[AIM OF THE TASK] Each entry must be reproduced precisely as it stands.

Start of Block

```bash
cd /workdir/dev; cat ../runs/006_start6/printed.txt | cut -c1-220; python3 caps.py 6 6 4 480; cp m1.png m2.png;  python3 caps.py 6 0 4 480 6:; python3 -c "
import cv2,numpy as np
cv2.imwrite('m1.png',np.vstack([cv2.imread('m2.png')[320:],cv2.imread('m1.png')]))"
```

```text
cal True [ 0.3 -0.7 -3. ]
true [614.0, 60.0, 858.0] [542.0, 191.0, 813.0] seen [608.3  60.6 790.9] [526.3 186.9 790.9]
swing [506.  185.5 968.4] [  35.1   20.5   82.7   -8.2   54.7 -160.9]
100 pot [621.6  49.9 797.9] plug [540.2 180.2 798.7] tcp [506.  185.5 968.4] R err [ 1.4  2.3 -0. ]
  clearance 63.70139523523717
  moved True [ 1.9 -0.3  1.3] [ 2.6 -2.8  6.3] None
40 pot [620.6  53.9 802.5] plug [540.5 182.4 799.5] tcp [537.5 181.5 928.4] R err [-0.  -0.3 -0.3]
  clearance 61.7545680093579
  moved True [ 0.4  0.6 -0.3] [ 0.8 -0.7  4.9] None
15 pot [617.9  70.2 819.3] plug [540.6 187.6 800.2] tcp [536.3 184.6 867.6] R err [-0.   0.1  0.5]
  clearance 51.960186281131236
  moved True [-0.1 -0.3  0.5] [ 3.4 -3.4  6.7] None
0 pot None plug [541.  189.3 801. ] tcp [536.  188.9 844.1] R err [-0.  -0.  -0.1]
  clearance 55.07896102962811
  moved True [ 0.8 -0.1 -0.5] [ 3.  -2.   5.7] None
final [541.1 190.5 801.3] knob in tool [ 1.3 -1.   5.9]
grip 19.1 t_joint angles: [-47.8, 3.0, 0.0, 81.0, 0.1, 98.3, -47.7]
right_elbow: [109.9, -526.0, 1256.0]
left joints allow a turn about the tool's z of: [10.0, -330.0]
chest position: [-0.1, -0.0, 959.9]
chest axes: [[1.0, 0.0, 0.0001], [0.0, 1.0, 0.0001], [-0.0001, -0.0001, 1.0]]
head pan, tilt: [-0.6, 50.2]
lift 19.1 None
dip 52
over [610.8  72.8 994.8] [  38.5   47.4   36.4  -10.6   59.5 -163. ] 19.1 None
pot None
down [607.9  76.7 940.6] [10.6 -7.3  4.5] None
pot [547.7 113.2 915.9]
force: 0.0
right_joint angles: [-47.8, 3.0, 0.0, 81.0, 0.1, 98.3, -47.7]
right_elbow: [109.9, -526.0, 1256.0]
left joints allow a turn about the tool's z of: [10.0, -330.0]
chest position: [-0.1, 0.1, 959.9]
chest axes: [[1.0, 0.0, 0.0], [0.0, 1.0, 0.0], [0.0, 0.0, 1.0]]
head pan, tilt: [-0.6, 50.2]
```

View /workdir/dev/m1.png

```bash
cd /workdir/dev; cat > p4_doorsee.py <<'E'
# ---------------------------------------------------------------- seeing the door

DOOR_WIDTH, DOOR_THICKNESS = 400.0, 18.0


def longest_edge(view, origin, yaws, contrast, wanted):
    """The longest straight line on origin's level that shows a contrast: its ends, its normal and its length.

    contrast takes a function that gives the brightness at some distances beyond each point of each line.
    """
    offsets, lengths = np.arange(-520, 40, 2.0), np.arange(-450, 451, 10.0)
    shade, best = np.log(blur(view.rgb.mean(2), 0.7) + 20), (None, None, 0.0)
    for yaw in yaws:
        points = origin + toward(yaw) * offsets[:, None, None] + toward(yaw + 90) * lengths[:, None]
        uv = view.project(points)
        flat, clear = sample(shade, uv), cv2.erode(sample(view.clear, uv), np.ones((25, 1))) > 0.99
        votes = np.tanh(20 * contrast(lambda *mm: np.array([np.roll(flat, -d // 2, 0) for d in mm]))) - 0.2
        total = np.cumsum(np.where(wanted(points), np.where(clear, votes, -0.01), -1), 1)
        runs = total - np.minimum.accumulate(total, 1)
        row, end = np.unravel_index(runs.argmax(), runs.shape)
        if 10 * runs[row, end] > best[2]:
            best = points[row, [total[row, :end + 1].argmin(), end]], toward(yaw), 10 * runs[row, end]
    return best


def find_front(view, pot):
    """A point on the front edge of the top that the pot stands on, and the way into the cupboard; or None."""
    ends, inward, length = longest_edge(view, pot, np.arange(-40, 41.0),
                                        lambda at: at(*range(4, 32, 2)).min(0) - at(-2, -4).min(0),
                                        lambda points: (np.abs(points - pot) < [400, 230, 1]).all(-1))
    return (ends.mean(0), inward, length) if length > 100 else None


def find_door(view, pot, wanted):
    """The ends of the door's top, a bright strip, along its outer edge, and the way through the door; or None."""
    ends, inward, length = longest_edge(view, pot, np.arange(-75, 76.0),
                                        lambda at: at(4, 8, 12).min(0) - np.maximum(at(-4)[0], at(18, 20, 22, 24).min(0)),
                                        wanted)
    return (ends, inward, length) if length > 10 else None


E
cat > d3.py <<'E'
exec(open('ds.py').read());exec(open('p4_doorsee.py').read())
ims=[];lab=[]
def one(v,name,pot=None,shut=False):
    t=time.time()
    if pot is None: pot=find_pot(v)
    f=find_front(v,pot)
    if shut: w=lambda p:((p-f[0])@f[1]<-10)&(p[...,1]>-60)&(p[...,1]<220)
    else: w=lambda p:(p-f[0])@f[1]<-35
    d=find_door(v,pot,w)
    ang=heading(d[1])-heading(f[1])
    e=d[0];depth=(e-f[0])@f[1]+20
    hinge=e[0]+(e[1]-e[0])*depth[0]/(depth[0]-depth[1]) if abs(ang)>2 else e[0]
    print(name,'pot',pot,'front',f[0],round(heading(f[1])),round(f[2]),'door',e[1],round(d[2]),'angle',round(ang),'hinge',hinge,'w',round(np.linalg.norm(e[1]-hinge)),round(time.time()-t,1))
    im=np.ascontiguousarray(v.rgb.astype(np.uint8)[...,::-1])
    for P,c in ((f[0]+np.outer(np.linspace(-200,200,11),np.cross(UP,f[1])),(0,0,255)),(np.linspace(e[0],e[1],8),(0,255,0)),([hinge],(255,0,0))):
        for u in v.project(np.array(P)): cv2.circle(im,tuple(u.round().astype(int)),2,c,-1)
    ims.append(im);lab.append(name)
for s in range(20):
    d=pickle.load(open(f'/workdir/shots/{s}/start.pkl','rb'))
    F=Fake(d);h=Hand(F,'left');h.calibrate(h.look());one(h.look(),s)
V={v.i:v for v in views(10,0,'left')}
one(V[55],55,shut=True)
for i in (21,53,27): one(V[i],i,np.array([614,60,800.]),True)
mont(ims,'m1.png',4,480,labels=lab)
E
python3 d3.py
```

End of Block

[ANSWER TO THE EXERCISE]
```bash
cd /workdir/dev; cat ../runs/006_start6/printed.txt | cut -c1-220; python3 caps.py 6 6 4 480; cp m1.png m2.png;  python3 caps.py 6 0 4 480 6:; python3 -c "
import cv2,numpy as np
cv2.imwrite('m1.png',np.vstack([cv2.imread('m2.png')[320:],cv2.imread('m1.png')]))"
```

```text
cal True [ 0.3 -0.7 -3. ]
true [614.0, 60.0, 858.0] [542.0, 191.0, 813.0] seen [608.3  60.6 790.9] [526.3 186.9 790.9]
swing [506.  185.5 968.4] [  35.1   20.5   82.7   -8.2   54.7 -160.9]
100 pot [621.6  49.9 797.9] plug [540.2 180.2 798.7] tcp [506.  185.5 968.4] R err [ 1.4  2.3 -0. ]
  clearance 63.70139523523717
  moved True [ 1.9 -0.3  1.3] [ 2.6 -2.8  6.3] None
40 pot [620.6  53.9 802.5] plug [540.5 182.4 799.5] tcp [537.5 181.5 928.4] R err [-0.  -0.3 -0.3]
  clearance 61.7545680093579
  moved True [ 0.4  0.6 -0.3] [ 0.8 -0.7  4.9] None
15 pot [617.9  70.2 819.3] plug [540.6 187.6 800.2] tcp [536.3 184.6 867.6] R err [-0.   0.1  0.5]
  clearance 51.960186281131236
  moved True [-0.1 -0.3  0.5] [ 3.4 -3.4  6.7] None
0 pot None plug [541.  189.3 801. ] tcp [536.  188.9 844.1] R err [-0.  -0.  -0.1]
  clearance 55.07896102962811
  moved True [ 0.8 -0.1 -0.5] [ 3.  -2.   5.7] None
final [541.1 190.5 801.3] knob in tool [ 1.3 -1.   5.9]
grip 19.1 t_joint angles: [-47.8, 3.0, 0.0, 81.0, 0.1, 98.3, -47.7]
right_elbow: [109.9, -526.0, 1256.0]
left joints allow a turn about the tool's z of: [10.0, -330.0]
chest position: [-0.1, -0.0, 959.9]
chest axes: [[1.0, 0.0, 0.0001], [0.0, 1.0, 0.0001], [-0.0001, -0.0001, 1.0]]
head pan, tilt: [-0.6, 50.2]
lift 19.1 None
dip 52
over [610.8  72.8 994.8] [  38.5   47.4   36.4  -10.6   59.5 -163. ] 19.1 None
pot None
down [607.9  76.7 940.6] [10.6 -7.3  4.5] None
pot [547.7 113.2 915.9]
force: 0.0
right_joint angles: [-47.8, 3.0, 0.0, 81.0, 0.1, 98.3, -47.7]
right_elbow: [109.9, -526.0, 1256.0]
left joints allow a turn about the tool's z of: [10.0, -330.0]
chest position: [-0.1, 0.1, 959.9]
chest axes: [[1.0, 0.0, 0.0], [0.0, 1.0, 0.0], [0.0, 0.0, 1.0]]
head pan, tilt: [-0.6, 50.2]
```

View /workdir/dev/m1.png

```bash
cd /workdir/dev; cat > p4_doorsee.py <<'E'
# ---------------------------------------------------------------- seeing the door

DOOR_WIDTH, DOOR_THICKNESS = 400.0, 18.0


def longest_edge(view, origin, yaws, contrast, wanted):
    """The longest straight line on origin's level that shows a contrast: its ends, its normal and its length.

    contrast takes a function that gives the brightness at some distances beyond each point of each line.
    """
    offsets, lengths = np.arange(-520, 40, 2.0), np.arange(-450, 451, 10.0)
    shade, best = np.log(blur(view.rgb.mean(2), 0.7) + 20), (None, None, 0.0)
    for yaw in yaws:
        points = origin + toward(yaw) * offsets[:, None, None] + toward(yaw + 90) * lengths[:, None]
        uv = view.project(points)
        flat, clear = sample(shade, uv), cv2.erode(sample(view.clear, uv), np.ones((25, 1))) > 0.99
        votes = np.tanh(20 * contrast(lambda *mm: np.array([np.roll(flat, -d // 2, 0) for d in mm]))) - 0.2
        total = np.cumsum(np.where(wanted(points), np.where(clear, votes, -0.01), -1), 1)
        runs = total - np.minimum.accumulate(total, 1)
        row, end = np.unravel_index(runs.argmax(), runs.shape)
        if 10 * runs[row, end] > best[2]:
            best = points[row, [total[row, :end + 1].argmin(), end]], toward(yaw), 10 * runs[row, end]
    return best


def find_front(view, pot):
    """A point on the front edge of the top that the pot stands on, and the way into the cupboard; or None."""
    ends, inward, length = longest_edge(view, pot, np.arange(-40, 41.0),
                                        lambda at: at(*range(4, 32, 2)).min(0) - at(-2, -4).min(0),
                                        lambda points: (np.abs(points - pot) < [400, 230, 1]).all(-1))
    return (ends.mean(0), inward, length) if length > 100 else None


def find_door(view, pot, wanted):
    """The ends of the door's top, a bright strip, along its outer edge, and the way through the door; or None."""
    ends, inward, length = longest_edge(view, pot, np.arange(-75, 76.0),
                                        lambda at: at(4, 8, 12).min(0) - np.maximum(at(-4)[0], at(18, 20, 22, 24).min(0)),
                                        wanted)
    return (ends, inward, length) if length > 10 else None


E
cat > d3.py <<'E'
exec(open('ds.py').read());exec(open('p4_doorsee.py').read())
ims=[];lab=[]
def one(v,name,pot=None,shut=False):
    t=time.time()
    if pot is None: pot=find_pot(v)
    f=find_front(v,pot)
    if shut: w=lambda p:((p-f[0])@f[1]<-10)&(p[...,1]>-60)&(p[...,1]<220)
    else: w=lambda p:(p-f[0])@f[1]<-35
    d=find_door(v,pot,w)
    ang=heading(d[1])-heading(f[1])
    e=d[0];depth=(e-f[0])@f[1]+20
    hinge=e[0]+(e[1]-e[0])*depth[0]/(depth[0]-depth[1]) if abs(ang)>2 else e[0]
    print(name,'pot',pot,'front',f[0],round(heading(f[1])),round(f[2]),'door',e[1],round(d[2]),'angle',round(ang),'hinge',hinge,'w',round(np.linalg.norm(e[1]-hinge)),round(time.time()-t,1))
    im=np.ascontiguousarray(v.rgb.astype(np.uint8)[...,::-1])
    for P,c in ((f[0]+np.outer(np.linspace(-200,200,11),np.cross(UP,f[1])),(0,0,255)),(np.linspace(e[0],e[1],8),(0,255,0)),([hinge],(255,0,0))):
        for u in v.project(np.array(P)): cv2.circle(im,tuple(u.round().astype(int)),2,c,-1)
    ims.append(im);lab.append(name)
for s in range(20):
    d=pickle.load(open(f'/workdir/shots/{s}/start.pkl','rb'))
    F=Fake(d);h=Hand(F,'left');h.calibrate(h.look());one(h.look(),s)
V={v.i:v for v in views(10,0,'left')}
one(V[55],55,shut=True)
for i in (21,53,27): one(V[i],i,np.array([614,60,800.]),True)
mont(ims,'m1.png',4,480,labels=lab)
E
python3 d3.py
```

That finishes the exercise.